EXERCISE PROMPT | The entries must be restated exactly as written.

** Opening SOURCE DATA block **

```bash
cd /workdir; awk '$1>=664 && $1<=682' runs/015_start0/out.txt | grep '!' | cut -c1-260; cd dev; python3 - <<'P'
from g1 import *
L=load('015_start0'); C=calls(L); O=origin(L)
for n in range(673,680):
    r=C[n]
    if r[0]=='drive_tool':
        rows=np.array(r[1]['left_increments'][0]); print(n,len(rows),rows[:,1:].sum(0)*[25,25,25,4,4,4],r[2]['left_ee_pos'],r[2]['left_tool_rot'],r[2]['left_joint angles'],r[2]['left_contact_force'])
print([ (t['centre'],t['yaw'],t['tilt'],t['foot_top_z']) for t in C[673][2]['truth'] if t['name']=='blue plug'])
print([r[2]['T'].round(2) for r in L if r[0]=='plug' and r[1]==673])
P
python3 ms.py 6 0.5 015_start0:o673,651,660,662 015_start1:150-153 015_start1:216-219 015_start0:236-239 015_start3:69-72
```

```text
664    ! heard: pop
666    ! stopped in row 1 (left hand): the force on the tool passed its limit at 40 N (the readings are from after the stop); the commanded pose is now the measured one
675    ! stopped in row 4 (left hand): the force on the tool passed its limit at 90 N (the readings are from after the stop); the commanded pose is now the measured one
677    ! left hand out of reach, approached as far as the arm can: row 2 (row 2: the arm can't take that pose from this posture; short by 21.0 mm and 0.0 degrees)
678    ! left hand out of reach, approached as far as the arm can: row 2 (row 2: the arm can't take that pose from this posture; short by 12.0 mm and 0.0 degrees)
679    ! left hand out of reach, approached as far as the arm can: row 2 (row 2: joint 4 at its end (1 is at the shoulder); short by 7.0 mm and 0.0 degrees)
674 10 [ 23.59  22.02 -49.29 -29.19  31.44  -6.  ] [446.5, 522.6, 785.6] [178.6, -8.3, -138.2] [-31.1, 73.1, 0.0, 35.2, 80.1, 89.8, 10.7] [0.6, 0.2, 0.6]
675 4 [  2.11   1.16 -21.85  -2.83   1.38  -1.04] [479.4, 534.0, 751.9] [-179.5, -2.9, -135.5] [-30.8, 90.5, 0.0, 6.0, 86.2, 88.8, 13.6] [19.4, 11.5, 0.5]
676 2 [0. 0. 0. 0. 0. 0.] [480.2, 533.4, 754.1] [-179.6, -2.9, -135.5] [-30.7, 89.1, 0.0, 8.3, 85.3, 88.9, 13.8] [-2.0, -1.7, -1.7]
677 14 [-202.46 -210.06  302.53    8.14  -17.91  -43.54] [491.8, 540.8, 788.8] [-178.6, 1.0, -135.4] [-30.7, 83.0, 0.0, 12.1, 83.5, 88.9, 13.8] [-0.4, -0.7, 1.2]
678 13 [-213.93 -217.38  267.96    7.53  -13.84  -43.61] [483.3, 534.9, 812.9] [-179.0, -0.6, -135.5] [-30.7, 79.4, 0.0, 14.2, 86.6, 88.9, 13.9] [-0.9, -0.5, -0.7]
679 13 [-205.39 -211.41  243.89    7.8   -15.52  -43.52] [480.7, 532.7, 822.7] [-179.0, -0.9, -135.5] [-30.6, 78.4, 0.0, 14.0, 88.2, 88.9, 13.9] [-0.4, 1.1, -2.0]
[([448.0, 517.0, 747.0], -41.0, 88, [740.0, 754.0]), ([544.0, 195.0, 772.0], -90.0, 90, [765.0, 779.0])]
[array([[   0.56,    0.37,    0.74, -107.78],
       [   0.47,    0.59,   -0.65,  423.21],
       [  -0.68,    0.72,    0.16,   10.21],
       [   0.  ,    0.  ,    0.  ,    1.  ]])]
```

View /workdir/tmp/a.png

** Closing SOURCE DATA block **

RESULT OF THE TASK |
```bash
cd /workdir; awk '$1>=664 && $1<=682' runs/015_start0/out.txt | grep '!' | cut -c1-260; cd dev; python3 - <<'P'
from g1 import *
L=load('015_start0'); C=calls(L); O=origin(L)
for n in range(673,680):
    r=C[n]
    if r[0]=='drive_tool':
        rows=np.array(r[1]['left_increments'][0]); print(n,len(rows),rows[:,1:].sum(0)*[25,25,25,4,4,4],r[2]['left_ee_pos'],r[2]['left_tool_rot'],r[2]['left_joint angles'],r[2]['left_contact_force'])
print([ (t['centre'],t['yaw'],t['tilt'],t['foot_top_z']) for t in C[673][2]['truth'] if t['name']=='blue plug'])
print([r[2]['T'].round(2) for r in L if r[0]=='plug' and r[1]==673])
P
python3 ms.py 6 0.5 015_start0:o673,651,660,662 015_start1:150-153 015_start1:216-219 015_start0:236-239 015_start3:69-72
```

```text
664    ! heard: pop
666    ! stopped in row 1 (left hand): the force on the tool passed its limit at 40 N (the readings are from after the stop); the commanded pose is now the measured one
675    ! stopped in row 4 (left hand): the force on the tool passed its limit at 90 N (the readings are from after the stop); the commanded pose is now the measured one
677    ! left hand out of reach, approached as far as the arm can: row 2 (row 2: the arm can't take that pose from this posture; short by 21.0 mm and 0.0 degrees)
678    ! left hand out of reach, approached as far as the arm can: row 2 (row 2: the arm can't take that pose from this posture; short by 12.0 mm and 0.0 degrees)
679    ! left hand out of reach, approached as far as the arm can: row 2 (row 2: joint 4 at its end (1 is at the shoulder); short by 7.0 mm and 0.0 degrees)
674 10 [ 23.59  22.02 -49.29 -29.19  31.44  -6.  ] [446.5, 522.6, 785.6] [178.6, -8.3, -138.2] [-31.1, 73.1, 0.0, 35.2, 80.1, 89.8, 10.7] [0.6, 0.2, 0.6]
675 4 [  2.11   1.16 -21.85  -2.83   1.38  -1.04] [479.4, 534.0, 751.9] [-179.5, -2.9, -135.5] [-30.8, 90.5, 0.0, 6.0, 86.2, 88.8, 13.6] [19.4, 11.5, 0.5]
676 2 [0. 0. 0. 0. 0. 0.] [480.2, 533.4, 754.1] [-179.6, -2.9, -135.5] [-30.7, 89.1, 0.0, 8.3, 85.3, 88.9, 13.8] [-2.0, -1.7, -1.7]
677 14 [-202.46 -210.06  302.53    8.14  -17.91  -43.54] [491.8, 540.8, 788.8] [-178.6, 1.0, -135.4] [-30.7, 83.0, 0.0, 12.1, 83.5, 88.9, 13.8] [-0.4, -0.7, 1.2]
678 13 [-213.93 -217.38  267.96    7.53  -13.84  -43.61] [483.3, 534.9, 812.9] [-179.0, -0.6, -135.5] [-30.7, 79.4, 0.0, 14.2, 86.6, 88.9, 13.9] [-0.9, -0.5, -0.7]
679 13 [-205.39 -211.41  243.89    7.8   -15.52  -43.52] [480.7, 532.7, 822.7] [-179.0, -0.9, -135.5] [-30.6, 78.4, 0.0, 14.0, 88.2, 88.9, 13.9] [-0.4, 1.1, -2.0]
[([448.0, 517.0, 747.0], -41.0, 88, [740.0, 754.0]), ([544.0, 195.0, 772.0], -90.0, 90, [765.0, 779.0])]
[array([[   0.56,    0.37,    0.74, -107.78],
       [   0.47,    0.59,   -0.65,  423.21],
       [  -0.68,    0.72,    0.16,   10.21],
       [   0.  ,    0.  ,    0.  ,    1.  ]])]
```

View /workdir/tmp/a.png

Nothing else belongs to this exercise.